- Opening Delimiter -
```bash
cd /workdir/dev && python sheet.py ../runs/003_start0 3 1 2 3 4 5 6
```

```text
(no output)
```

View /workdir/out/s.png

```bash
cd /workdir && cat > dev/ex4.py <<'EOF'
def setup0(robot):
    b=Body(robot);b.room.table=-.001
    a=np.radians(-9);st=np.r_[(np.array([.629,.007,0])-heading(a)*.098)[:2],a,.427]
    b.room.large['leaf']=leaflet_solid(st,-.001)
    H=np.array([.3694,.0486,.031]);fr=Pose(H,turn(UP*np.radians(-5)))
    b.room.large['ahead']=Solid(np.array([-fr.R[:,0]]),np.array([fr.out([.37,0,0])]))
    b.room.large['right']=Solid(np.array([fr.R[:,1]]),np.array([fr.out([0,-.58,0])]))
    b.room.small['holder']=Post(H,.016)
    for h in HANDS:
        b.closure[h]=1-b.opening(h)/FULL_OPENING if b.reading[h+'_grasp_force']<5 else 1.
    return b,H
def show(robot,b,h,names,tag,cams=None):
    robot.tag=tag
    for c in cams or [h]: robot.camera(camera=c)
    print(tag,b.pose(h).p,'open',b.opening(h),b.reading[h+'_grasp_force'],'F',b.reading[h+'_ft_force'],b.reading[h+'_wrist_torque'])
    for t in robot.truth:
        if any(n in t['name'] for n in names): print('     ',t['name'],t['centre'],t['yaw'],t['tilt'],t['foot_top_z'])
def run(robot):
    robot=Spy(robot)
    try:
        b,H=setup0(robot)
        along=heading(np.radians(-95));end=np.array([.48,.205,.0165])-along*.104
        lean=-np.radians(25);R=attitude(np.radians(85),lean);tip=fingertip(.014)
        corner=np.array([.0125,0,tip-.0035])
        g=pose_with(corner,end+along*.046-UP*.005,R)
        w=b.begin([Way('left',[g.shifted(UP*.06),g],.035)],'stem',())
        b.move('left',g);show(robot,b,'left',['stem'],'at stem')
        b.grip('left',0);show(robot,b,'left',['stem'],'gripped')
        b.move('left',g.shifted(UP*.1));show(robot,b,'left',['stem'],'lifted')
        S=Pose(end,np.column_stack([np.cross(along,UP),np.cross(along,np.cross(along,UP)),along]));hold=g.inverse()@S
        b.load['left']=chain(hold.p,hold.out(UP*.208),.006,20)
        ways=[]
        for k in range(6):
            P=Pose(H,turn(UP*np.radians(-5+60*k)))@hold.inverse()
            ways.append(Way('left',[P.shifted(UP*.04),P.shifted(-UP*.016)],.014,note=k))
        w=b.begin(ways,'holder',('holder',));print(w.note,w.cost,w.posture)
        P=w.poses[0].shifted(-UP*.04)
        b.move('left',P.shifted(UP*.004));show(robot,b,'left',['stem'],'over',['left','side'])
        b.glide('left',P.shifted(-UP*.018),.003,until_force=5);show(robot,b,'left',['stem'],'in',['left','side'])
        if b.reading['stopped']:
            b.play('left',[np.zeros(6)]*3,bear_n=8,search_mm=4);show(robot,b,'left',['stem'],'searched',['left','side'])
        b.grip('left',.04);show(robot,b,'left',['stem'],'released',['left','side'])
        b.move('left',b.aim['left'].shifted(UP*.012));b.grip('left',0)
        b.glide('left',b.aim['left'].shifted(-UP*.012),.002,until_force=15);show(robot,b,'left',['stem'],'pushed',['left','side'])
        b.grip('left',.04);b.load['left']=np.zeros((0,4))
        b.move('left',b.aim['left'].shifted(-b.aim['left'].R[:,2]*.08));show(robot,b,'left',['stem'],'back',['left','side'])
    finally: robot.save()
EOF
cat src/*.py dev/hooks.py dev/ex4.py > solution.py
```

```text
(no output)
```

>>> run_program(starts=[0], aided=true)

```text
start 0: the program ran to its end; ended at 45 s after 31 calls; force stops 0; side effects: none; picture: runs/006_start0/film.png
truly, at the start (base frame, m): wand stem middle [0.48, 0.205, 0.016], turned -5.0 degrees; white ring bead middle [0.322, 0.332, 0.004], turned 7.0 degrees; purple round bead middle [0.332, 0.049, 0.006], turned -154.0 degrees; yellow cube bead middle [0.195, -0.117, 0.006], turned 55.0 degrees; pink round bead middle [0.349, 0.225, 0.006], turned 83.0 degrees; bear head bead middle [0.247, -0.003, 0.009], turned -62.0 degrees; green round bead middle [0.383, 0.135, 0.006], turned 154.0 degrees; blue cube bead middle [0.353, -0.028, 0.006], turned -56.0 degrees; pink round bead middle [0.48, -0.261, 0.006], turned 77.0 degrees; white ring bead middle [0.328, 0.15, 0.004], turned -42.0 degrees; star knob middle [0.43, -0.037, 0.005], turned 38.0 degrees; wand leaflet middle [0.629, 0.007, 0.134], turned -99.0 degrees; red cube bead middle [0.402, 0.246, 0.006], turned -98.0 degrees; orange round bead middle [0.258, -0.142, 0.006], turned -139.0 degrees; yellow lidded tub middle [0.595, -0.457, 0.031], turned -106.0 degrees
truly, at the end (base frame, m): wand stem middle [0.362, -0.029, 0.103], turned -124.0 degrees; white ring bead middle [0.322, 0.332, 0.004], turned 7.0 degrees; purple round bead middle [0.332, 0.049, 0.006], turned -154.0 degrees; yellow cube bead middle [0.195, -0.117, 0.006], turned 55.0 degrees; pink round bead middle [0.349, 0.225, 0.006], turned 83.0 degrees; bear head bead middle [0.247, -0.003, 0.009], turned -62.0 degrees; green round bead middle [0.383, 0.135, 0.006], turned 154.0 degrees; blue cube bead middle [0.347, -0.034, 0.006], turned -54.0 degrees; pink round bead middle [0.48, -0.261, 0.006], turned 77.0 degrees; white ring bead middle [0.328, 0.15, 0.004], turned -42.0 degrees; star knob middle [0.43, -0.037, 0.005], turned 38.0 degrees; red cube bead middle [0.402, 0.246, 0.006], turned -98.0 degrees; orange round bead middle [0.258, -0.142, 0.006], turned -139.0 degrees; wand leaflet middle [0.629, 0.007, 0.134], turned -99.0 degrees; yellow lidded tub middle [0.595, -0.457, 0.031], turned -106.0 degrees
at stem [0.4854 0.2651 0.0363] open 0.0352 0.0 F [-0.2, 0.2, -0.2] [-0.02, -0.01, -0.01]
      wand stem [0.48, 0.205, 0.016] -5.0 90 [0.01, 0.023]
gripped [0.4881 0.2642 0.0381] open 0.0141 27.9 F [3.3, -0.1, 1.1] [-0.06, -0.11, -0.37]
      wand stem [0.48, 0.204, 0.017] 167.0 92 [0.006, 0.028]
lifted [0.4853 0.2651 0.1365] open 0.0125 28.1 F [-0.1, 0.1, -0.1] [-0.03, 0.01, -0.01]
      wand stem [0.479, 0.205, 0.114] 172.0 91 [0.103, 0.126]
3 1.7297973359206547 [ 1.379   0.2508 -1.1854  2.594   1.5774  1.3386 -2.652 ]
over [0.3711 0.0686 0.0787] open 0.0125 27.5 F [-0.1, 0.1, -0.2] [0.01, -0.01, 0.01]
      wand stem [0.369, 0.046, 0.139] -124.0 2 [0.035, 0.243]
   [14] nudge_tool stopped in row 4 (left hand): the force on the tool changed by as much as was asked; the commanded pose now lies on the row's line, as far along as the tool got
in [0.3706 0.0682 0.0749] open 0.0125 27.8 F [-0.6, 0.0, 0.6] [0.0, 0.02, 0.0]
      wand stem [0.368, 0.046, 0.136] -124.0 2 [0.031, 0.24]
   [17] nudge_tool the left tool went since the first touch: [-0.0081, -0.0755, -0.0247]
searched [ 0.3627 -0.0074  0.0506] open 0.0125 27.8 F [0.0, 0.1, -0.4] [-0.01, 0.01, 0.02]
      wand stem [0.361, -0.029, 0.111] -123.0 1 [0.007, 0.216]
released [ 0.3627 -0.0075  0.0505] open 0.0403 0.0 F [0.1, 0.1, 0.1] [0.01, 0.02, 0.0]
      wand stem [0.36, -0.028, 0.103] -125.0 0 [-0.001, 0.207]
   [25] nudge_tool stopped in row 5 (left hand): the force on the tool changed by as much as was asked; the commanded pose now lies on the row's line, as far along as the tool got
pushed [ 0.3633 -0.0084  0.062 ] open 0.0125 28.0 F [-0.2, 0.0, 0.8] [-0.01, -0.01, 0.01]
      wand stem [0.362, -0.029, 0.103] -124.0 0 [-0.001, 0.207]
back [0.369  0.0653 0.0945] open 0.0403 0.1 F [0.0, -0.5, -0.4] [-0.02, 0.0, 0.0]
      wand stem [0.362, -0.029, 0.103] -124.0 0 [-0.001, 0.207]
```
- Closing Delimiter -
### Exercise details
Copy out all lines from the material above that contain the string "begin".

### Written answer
        w=b.begin([Way('left',[g.shifted(UP*.06),g],.035)],'stem',())
        w=b.begin(ways,'holder',('holder',));print(w.note,w.cost,w.posture)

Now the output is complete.